Volume 13, Number 1—January 2007
Research
Model for Assessing Human Papillomavirus Vaccination Strategies
Elamin H. Elbasha*
, Erik J. Dasbach*, and Ralph P. Insinga*
, Erik J. Dasbach*, and Ralph P. Insinga*Table 1
Cost-effectiveness analysis of alternative HPV vaccination strategies*
| Discounted total | Incremental | ||||
|---|---|---|---|---|---|
| Strategy | Costs | QALY | Costs | QALY | $/QALY† |
| No vaccination | 72,659,302 | 2,698,711 | –– | –– | –– |
| 12-y-old girls | 74,042,990 | 2,699,178 | 1,383,687 | 467 | 2,964 |
| 12-y-old girls and boys | 78,707,825 | 2,699,327 | 4,664,835 | 149 | Dominated |
| 12-y-old girls plus 12- to 24-y-old females catch-up | 74,815,667 | 2,699,343 | –3,892,159 | 16 | 4,666 |
| 12-y-old girls and boys plus 12− to 24-y-old females catch-up | 79,746,357 | 2,699,461 | 4,930,690 | 118 | 41,803 |
| 12-y-old girls and boys plus 12− to 24-y-old females and males catch-up | 81,761,210 | 2,699,506 | 2,014,853 | 45 | 45,056 |
*Assumes cost of vaccination series is US $360 and duration of protection is lifelong.
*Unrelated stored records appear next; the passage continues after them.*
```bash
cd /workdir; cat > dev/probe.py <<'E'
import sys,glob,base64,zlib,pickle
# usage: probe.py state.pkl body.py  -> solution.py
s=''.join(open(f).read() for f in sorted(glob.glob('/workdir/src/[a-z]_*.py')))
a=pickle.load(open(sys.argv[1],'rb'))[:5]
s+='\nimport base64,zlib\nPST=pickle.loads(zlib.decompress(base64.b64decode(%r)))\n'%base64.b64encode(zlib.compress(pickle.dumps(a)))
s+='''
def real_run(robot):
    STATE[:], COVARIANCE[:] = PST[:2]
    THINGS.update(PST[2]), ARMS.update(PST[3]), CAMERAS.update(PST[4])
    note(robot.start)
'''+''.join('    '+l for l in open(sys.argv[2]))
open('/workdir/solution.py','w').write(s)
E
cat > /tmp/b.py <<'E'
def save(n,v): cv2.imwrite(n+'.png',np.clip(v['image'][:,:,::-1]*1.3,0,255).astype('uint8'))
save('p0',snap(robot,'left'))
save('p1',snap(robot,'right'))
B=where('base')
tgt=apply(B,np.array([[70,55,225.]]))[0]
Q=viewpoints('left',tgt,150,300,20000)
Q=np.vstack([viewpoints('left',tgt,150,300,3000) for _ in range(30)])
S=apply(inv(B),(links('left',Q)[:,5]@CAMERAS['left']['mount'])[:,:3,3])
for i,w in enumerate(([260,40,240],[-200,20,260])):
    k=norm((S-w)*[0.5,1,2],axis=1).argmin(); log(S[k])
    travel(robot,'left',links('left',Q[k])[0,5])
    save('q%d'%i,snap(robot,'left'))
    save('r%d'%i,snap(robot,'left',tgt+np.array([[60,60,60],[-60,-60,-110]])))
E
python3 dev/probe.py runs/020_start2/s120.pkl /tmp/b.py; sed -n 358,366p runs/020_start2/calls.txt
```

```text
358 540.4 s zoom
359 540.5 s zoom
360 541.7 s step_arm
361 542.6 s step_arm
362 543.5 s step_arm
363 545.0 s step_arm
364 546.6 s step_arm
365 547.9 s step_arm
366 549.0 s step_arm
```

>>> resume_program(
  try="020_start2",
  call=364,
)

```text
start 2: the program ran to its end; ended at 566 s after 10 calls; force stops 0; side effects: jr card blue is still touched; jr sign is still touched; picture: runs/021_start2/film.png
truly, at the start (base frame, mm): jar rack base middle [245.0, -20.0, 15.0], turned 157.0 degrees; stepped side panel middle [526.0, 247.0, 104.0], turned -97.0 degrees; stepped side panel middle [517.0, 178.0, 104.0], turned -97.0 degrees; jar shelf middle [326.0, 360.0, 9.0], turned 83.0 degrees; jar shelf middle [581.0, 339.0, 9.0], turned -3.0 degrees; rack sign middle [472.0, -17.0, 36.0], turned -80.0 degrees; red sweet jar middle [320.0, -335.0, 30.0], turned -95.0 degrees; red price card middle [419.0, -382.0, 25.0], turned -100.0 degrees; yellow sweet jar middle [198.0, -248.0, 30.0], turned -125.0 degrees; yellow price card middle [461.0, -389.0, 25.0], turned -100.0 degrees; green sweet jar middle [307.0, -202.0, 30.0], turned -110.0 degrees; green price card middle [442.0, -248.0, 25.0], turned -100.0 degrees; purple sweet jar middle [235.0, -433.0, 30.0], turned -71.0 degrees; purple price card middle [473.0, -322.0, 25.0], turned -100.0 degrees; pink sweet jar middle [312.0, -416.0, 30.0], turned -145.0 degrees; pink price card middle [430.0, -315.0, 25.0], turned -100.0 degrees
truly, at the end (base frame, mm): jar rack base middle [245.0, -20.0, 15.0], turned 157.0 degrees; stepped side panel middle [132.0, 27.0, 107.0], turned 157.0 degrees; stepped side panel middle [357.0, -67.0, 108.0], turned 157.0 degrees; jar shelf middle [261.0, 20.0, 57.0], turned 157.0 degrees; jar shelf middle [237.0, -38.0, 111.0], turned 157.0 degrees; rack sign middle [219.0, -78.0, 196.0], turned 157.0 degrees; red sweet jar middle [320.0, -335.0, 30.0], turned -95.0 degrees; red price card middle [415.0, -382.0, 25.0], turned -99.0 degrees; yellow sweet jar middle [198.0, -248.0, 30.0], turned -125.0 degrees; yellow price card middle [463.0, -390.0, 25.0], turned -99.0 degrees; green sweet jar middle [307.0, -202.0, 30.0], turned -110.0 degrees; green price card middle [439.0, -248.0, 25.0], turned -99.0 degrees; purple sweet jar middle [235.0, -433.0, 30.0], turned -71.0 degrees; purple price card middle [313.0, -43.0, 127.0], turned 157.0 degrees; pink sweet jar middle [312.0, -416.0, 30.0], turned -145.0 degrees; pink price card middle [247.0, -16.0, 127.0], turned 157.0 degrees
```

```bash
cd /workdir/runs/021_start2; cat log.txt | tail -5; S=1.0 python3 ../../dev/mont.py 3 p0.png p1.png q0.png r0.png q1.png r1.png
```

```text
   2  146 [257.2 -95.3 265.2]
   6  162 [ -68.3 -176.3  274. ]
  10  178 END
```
All costs are measured in 2005 US dollars, and costs and QALY are discounted at 3%. HPV, human papillomavirus; QALY, quality-adjusted life years.
†Compared with the preceding nondominated strategy. Strategy A is dominated if there is another strategy, B, that is more effective and less costly than strategy A.